他转身对随军文吏道:“起草奏章,向陛下报捷。奏明我军已收复金城等失地,斩获叛军无数,韩遂、马腾败走羌地。”
夜幕降临,军营中篝火点点。简宇独自站在营帐外,望着东方星空,心中隐隐感到不安。凉州虽定,但天下动荡方兴未艾。
与此同时,千里之外的雒阳皇城。
中平五年六月,南宫嘉德殿内,熏香袅袅,却驱不散空气中的凝重。灵帝刘宏瘫坐在龙椅上,面色阴沉地看着手中的奏章。
“好!好一个简宇!”灵帝忽然大笑,将奏章递给身旁的张让,“众卿都看看,简爱卿又立大功了!”
张让谄笑着接过奏章,眼中却闪过一丝阴霾:“陛下圣明,简将军确实骁勇。不过……”
就在这时,殿外忽然传来急促的脚步声。一名黄门侍郎惊慌失措地奔入殿中:“陛下!急报!渔阳张纯、张举反叛更甚,聚众十余万,公孙瓒将军率兵深入,反被丘力居围困于辽西管子城,情况危急!”
原来,边章等人起兵于凉州,车骑将军张温为平定凉州叛军,请朝廷从幽州征发三千乌桓精锐骑兵。张纯请求统率这支兵马,朝廷不从,将三千骑兵交由公孙瓒指挥,张纯深感不满。而朝廷克扣军粮、拖欠军饷,导致三千骑兵全部叛归本国。
于是张纯对张举说:“乌桓多次受到征调,死亡略尽,今不堪命,皆愿起兵作乱。国家作事如此,正是汉朝衰亡的迹象;天下倾覆,都是监子的问题。如果英雄起兵,则天下无人能御。我今愿率乌桓,奉你为君,你觉得如何?”
张举说:“汉朝气数将尽,自然会出现取代他的人,我哪能够成为君王呢!”张纯说:“王者网漏鹿走,则智多者得之,你不必为此担忧。”

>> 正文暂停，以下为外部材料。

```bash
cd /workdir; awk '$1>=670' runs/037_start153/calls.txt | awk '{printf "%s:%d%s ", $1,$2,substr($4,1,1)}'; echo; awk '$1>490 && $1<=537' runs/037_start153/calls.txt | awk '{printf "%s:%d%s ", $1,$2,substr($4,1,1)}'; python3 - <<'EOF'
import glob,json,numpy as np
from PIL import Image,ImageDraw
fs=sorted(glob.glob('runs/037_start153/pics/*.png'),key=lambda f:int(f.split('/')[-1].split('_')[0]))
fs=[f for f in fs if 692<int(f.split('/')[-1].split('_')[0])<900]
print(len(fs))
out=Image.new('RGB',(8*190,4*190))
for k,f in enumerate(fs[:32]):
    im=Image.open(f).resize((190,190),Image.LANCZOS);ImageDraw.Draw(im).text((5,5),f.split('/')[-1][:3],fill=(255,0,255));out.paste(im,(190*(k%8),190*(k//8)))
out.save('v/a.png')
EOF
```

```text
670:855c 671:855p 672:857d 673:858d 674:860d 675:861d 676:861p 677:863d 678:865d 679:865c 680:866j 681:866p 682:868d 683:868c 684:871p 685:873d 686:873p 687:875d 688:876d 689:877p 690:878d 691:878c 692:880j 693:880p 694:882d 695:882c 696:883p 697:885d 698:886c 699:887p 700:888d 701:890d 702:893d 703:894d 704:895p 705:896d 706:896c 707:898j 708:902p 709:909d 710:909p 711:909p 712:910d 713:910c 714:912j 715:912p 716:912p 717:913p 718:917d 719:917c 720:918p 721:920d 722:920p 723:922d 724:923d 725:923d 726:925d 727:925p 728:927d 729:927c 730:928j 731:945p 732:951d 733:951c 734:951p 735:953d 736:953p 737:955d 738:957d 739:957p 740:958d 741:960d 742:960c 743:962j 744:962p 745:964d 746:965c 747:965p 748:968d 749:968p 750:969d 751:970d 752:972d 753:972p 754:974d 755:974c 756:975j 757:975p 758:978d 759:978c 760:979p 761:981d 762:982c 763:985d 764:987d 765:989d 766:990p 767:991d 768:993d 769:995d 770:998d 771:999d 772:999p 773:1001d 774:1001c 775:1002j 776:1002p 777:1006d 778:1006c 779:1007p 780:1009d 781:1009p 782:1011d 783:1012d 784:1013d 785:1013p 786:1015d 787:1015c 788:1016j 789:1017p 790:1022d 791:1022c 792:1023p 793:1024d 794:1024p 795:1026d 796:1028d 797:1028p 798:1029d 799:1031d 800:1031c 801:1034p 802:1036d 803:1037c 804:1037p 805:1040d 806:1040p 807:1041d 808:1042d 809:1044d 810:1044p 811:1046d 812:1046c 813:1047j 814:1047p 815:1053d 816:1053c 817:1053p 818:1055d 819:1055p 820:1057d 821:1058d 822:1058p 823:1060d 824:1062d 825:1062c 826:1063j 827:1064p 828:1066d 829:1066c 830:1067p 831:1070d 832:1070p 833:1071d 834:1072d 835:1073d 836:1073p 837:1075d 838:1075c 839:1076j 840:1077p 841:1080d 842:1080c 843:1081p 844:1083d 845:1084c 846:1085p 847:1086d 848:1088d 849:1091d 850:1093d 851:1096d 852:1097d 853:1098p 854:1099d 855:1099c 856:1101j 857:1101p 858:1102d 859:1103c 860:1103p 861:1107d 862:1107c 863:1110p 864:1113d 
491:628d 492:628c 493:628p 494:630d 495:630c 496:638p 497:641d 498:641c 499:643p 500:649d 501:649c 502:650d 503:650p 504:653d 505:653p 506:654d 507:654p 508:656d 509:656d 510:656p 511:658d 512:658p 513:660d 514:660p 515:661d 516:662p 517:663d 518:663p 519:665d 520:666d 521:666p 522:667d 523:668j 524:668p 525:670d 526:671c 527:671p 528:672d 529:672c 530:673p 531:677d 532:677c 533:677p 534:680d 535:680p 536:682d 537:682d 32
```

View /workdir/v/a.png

张纯、张举就联合乌桓丘力居等人起兵攻打蓟县,焚烧城郭,虏略百姓,杀护乌桓校尉公綦稠、右北平太守刘政、辽东太守阳终等,部众到达十多万,屯于肥如。张举自称天子,张纯自称弥天将军安定王,并移书州郡,声称自己将取代汉朝,让天子退位,公卿来迎。
“什么?”灵帝猛地起身,龙袍袖口扫落案上玉杯,“张纯、张举?这两个逆贼怎么还没死?你们当时不是说这等小贼,旦夕可平吗!”
其实灵帝很早就知道张纯、张举两人反叛。但一开始,灵帝并未放在心上,而是命令地方将领平叛。

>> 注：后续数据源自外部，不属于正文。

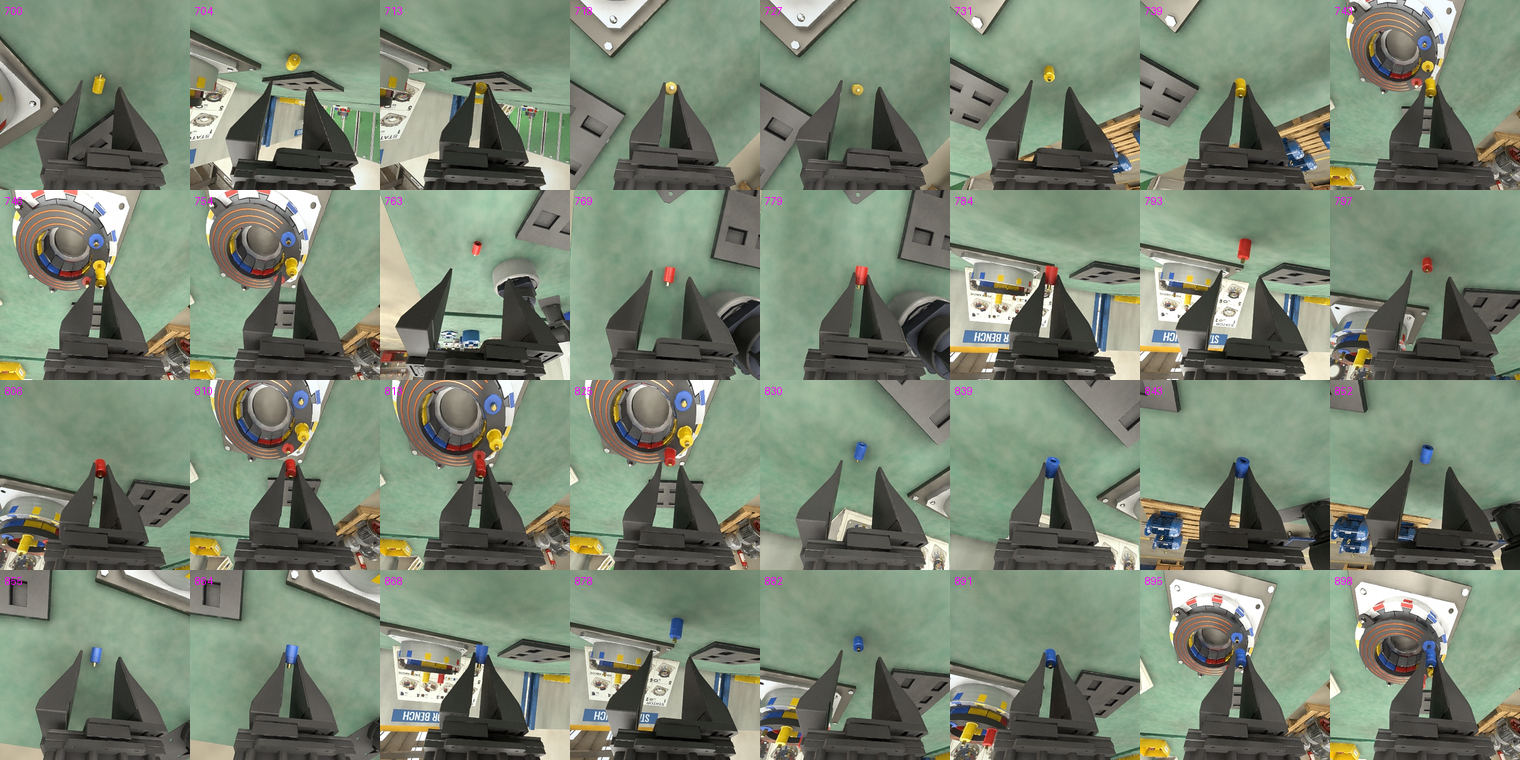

之后,汉将公孙瓒率军讨伐张纯,立下战功。张纯又派乌桓峭王等率步骑五万,进入青、冀二州,青州从事奉诏率兵讨伐张纯,途中在野地遭遇敌军被打败。张纯与丘力居等寇诸郡;叛军侵犯渔阳、河间、渤海,深入攻破平原、清河,大肆杀掠吏民。
之后,朝廷又派遣中郎将孟益率骑都尉公孙瓒讨伐张纯。很快,公孙瓒与张纯等战于石门,张纯等大败逃走,公孙瓒军夺回了之前被张纯俘虏的男女。公孙瓒率兵深入,反被丘力居围困于辽西管子城,向朝廷派出信使,请求支援。
张让趁机进言:“陛下,此事非同小可。公孙瓒虽勇,但叛军势大,恐难独力平定。”
灵帝焦躁地踱步,问题十分严峻:皇甫嵩、朱儁、张温皆已罢免,卢植也失了兵权。朝中还有谁能担此重任?